There were 768 households, out of which 36.6% had children under the age of 18 living with them, 57.9% were married couples living together, 14.2% had a female householder with no husband present, and 20.7% were non-families. 16.0% of all households were made up of individuals, and 7.6% had someone living alone who was 65 years of age or older. The average household size was 3.20 and the average family size was 3.55.
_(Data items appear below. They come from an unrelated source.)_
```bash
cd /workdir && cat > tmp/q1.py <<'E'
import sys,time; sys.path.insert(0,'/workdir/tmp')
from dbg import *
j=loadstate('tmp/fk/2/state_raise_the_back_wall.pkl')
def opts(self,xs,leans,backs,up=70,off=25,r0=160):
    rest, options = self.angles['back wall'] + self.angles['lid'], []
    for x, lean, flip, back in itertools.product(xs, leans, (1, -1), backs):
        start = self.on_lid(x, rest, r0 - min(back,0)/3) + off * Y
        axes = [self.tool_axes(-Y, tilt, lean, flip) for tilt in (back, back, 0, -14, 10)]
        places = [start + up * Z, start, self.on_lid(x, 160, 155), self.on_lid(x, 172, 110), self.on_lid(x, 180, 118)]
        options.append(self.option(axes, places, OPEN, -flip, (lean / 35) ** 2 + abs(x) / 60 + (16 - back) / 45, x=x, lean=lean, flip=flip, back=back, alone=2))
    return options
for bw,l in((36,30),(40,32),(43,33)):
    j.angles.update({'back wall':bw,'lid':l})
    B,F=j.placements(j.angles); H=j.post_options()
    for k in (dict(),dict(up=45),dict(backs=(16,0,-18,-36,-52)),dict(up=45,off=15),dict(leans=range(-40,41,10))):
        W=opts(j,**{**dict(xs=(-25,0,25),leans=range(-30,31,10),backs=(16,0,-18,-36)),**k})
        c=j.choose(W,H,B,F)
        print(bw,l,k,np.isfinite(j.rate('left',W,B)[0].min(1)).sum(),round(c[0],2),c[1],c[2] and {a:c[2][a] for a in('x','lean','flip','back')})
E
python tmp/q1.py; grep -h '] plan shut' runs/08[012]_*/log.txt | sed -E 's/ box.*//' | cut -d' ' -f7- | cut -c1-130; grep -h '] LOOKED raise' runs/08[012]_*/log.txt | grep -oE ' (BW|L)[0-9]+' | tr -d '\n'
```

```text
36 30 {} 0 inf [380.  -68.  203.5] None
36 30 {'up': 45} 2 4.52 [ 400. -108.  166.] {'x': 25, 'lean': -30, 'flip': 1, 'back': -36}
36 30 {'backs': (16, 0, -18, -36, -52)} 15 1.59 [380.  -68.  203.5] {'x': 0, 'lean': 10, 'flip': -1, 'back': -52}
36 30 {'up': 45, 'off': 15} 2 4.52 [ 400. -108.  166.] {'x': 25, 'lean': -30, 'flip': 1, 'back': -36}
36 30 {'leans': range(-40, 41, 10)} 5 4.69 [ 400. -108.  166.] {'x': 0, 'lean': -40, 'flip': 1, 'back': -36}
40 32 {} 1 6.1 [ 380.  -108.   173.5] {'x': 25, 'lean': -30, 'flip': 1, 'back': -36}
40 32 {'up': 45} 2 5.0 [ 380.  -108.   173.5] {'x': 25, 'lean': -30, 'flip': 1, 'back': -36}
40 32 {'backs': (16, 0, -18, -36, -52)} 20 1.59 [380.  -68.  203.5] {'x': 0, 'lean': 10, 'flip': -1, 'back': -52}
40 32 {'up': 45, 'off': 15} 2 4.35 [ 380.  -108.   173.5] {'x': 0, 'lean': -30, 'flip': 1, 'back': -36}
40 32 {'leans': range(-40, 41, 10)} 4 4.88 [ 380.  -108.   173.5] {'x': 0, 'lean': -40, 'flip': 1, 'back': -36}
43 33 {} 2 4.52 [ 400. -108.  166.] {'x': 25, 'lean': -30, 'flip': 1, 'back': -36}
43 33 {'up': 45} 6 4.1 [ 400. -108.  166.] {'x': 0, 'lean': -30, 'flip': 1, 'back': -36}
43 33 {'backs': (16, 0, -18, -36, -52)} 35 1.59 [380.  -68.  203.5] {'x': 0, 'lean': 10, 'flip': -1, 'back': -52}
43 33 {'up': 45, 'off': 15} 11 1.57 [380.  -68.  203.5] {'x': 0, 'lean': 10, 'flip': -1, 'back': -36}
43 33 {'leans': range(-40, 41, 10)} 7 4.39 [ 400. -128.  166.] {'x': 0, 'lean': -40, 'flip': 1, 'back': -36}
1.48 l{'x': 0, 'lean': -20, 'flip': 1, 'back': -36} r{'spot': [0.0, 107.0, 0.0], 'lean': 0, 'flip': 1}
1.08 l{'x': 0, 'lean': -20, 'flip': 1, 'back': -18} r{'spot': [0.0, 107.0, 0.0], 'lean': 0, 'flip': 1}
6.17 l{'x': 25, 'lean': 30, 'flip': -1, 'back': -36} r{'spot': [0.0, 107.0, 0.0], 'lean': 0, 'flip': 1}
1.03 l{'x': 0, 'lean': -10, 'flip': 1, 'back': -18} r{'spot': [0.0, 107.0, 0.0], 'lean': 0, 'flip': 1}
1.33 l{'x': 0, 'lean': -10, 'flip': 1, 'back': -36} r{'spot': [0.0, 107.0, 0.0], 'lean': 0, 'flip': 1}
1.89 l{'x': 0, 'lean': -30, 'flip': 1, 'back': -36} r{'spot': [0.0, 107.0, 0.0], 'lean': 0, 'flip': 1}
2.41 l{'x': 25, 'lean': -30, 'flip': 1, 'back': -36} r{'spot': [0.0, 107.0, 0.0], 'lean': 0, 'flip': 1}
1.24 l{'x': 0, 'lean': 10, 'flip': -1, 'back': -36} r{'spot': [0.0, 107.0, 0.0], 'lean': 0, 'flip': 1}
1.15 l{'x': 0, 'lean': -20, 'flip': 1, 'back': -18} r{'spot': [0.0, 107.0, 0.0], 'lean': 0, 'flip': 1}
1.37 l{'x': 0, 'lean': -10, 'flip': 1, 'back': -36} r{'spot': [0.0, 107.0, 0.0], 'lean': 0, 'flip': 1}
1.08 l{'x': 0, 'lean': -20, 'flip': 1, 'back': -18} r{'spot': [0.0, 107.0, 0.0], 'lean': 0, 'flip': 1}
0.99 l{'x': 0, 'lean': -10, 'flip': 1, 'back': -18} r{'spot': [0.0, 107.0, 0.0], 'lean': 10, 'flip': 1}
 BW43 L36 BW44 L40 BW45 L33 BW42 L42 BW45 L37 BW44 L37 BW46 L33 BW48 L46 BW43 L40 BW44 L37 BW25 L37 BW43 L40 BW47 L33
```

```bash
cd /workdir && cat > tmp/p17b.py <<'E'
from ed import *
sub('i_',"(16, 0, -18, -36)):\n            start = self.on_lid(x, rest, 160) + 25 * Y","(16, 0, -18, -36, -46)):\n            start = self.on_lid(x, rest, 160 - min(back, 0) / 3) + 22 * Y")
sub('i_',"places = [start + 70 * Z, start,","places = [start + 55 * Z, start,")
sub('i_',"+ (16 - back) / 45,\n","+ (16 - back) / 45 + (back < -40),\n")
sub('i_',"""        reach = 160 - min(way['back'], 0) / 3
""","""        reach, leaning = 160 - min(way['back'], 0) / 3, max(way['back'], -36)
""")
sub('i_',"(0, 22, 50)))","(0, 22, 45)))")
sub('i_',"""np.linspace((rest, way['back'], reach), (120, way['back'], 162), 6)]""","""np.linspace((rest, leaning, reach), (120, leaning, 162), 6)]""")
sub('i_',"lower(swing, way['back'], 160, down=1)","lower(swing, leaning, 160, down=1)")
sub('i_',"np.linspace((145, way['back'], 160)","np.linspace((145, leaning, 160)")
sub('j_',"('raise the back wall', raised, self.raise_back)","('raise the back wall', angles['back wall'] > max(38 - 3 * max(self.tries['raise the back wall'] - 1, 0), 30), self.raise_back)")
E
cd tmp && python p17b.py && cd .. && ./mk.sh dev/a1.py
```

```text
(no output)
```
In the CDP, the population was spread out, with 31.4% under the age of 18, 10.5% from 18 to 24, 25.4% from 25 to 44, 22.8% from 45 to 64, and 9.8% who were 65 years of age or older. The median age was 32 years. For every 100 females, there were 100.0 males. For every 100 females age 18 and over, there were 98.6 males. The median income for a household in the CDP was $22,900, and the median income for a family was $23,650. Males had a median income of $24,815 versus $17,045 for females. The per capita income for the CDP was $8,785. About 27.8% of families and 30.9% of the population were below the poverty line, including 39.8% of those under age 18 and 17.4% of those age 65 or over.

Historical population
| Census | Pop. | Note | %± |
| 1990 | 3,273 |  | — |
| 2000 | 2,458 |  | −24.9% |
| 2010 | 1,463 |  | −40.5% |
| 2020 | 1,241 |  | −15.2% |
U.S. Decennial Census 1950 1960 1970 1980 1990 2000 2010

==Education==
The school district is Terrebonne Parish School District, as with other locations in the parish.

Terrebonne Parish Library operates the Dulac Library.